O mesmo acontece no setor da alimentação, bebidas e tabacos. Para "alimentar a grande distribuição", os trabalhadores fazem horas extra, sustenta o sindicalista Rui Matias, certo de que este fenómeno aumentou "muito" durante a pandemia e está a levar ao desgaste dos trabalhadores.
Testemunho
A vida familiar entre turnos e poucas horas de sono
Sérgio Crescêncio e Carla Pinheiro têm dois filhos menores e trabalham os dois por turnos há mais de dez anos. Sérgio é condutor na Carris e Carla é operadora de loja no Pingo Doce. Ao JN, relatam a vida desgastante que o trabalho provoca e o esforço para conciliar os turnos com a vida familiar. Como trabalham ambos por turnos, têm de se organizar, intercalando horários, para estar sempre alguém em casa com os filhos, seja para ir levar à escola ou preparar refeições. "A vida familiar fica para as folgas, pouco mais", disse Sérgio. O sono também fica bastante prejudicado, acrescentam. Habituaram-se a dormir poucas horas por terem os horários desregulados, e Carla confessa que já recorreu a certas substanciais - naturais, ressalva - para dormir. O desgaste físico e psicológico vai-se sentido com o tempo e o corpo habitua-se à rotina, contaram.
Saber mais
Turnos só podem durar oito horas
Por lei, os turnos têm a duração máxima de oito horas de trabalho por dia, o que corresponde a 40 horas por semana. Este limite pode ser aumentado até quatro horas por dia, se o trabalhador apenas fizer turnos nos dias de descanso semanal da generalidade dos colaboradores.

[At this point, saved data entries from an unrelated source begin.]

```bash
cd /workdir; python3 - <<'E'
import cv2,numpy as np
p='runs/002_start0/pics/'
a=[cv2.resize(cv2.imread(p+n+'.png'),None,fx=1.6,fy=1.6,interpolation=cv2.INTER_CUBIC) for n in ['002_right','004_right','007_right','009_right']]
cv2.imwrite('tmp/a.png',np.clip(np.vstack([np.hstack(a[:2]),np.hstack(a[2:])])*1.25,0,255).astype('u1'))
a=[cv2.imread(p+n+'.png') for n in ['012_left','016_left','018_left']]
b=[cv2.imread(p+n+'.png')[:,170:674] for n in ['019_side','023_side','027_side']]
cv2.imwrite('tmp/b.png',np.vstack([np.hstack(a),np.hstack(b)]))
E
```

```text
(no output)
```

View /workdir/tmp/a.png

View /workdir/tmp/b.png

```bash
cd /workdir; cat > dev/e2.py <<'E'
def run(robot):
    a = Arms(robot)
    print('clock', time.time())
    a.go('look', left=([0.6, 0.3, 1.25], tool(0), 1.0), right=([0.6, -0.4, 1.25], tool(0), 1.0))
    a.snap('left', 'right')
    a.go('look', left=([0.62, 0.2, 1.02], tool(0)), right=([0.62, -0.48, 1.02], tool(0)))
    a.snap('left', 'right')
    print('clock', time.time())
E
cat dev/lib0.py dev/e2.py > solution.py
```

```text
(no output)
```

Guia sobre saúde mental no trabalho
A Direção-Geral de Saúde lançou, em setembro, um guia para minimizar os riscos para a saúde mental nos locais de trabalho, que alerta para alguns fatores de risco, como os turnos, o horário noturno, a "monotonia do trabalho", a "repetitividade de tarefas" e os conflitos laborais.